Atsuko gazed at Tokita. “You’re a genius. That’s what you are. Think of the stir this’ll cause when it’s announced!”

Bashful as ever, Tokita looked out at the gardens once more. “Actually, I hope it won’t be announced. I mean, of course I’m glad you’re surprised, but I’m not interested in what the rest of the world thinks. Some people yak on about nothing else once their work has been recognized. And usually that’s the end of the road for them.”

Atsuko went to hug Tokita from behind again. “That’s exactly what a genius would say.”

They remained in that pose for some time, until Atsuko could feel Tokita’s body stiffen with tension through her breasts. He obviously wanted to say something but couldn’t find the words to express it.

“What is it?” asked Atsuko.

“Well … You remember when I was just an assistant, when we were developing these things, and you came into my dream? And I thought, well, it’s just a dream after all, so I could easily, you know, make love to you?”

Atsuko laughed. “I remember. But you only thought it, didn’t you.”

“I’ve often had that dream since then.”

“And do you make love to me every time?”

“I can’t. Even though I know it’s a dream, I just can’t. What’s it called? That kind of resistance. ‘Reason within a dream,’ wasn’t it?”

“No. ‘Reason within a dream’ means thinking you can do something just because it’s a dream. The inhibition that prevents you from doing it is what I call ‘
dreason
’ – dream reason.”

“Do you think it’s because I love you?”

Atsuko embraced Tokita so firmly that her arms sank into the soft flesh of his belly. “Yes. So why don’t you just come out and say it? Say you love me!”

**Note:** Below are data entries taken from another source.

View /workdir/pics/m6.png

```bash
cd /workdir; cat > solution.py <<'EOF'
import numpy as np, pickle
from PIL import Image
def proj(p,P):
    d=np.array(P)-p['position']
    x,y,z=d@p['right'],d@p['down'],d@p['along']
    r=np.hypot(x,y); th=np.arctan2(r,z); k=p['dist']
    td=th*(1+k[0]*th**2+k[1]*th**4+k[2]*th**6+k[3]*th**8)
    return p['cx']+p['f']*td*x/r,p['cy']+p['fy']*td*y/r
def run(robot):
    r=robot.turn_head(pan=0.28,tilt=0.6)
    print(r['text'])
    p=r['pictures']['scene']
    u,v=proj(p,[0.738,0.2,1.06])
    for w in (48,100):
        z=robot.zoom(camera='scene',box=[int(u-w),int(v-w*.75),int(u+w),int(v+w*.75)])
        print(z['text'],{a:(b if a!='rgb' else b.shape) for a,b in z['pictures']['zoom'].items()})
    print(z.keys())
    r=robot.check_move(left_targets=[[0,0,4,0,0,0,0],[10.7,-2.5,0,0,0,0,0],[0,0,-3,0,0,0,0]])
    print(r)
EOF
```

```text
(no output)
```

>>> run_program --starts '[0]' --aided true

“I can’t. Whenever I try, all I can think of is Beauty and the Beast. Like earlier today.”

“Well, we know each other’s feelings. We don’t have to say anything. But if we did say it, would it have to come from me? It could, if you liked. On a rational level I want to deny you, despise you for your obesity, your lack of self-control. And your face is no oil painting. I often think that, if we were to marry, the incongruity of our looks would be just too awful. But I love you so much I can’t help it. You know that, don’t you?”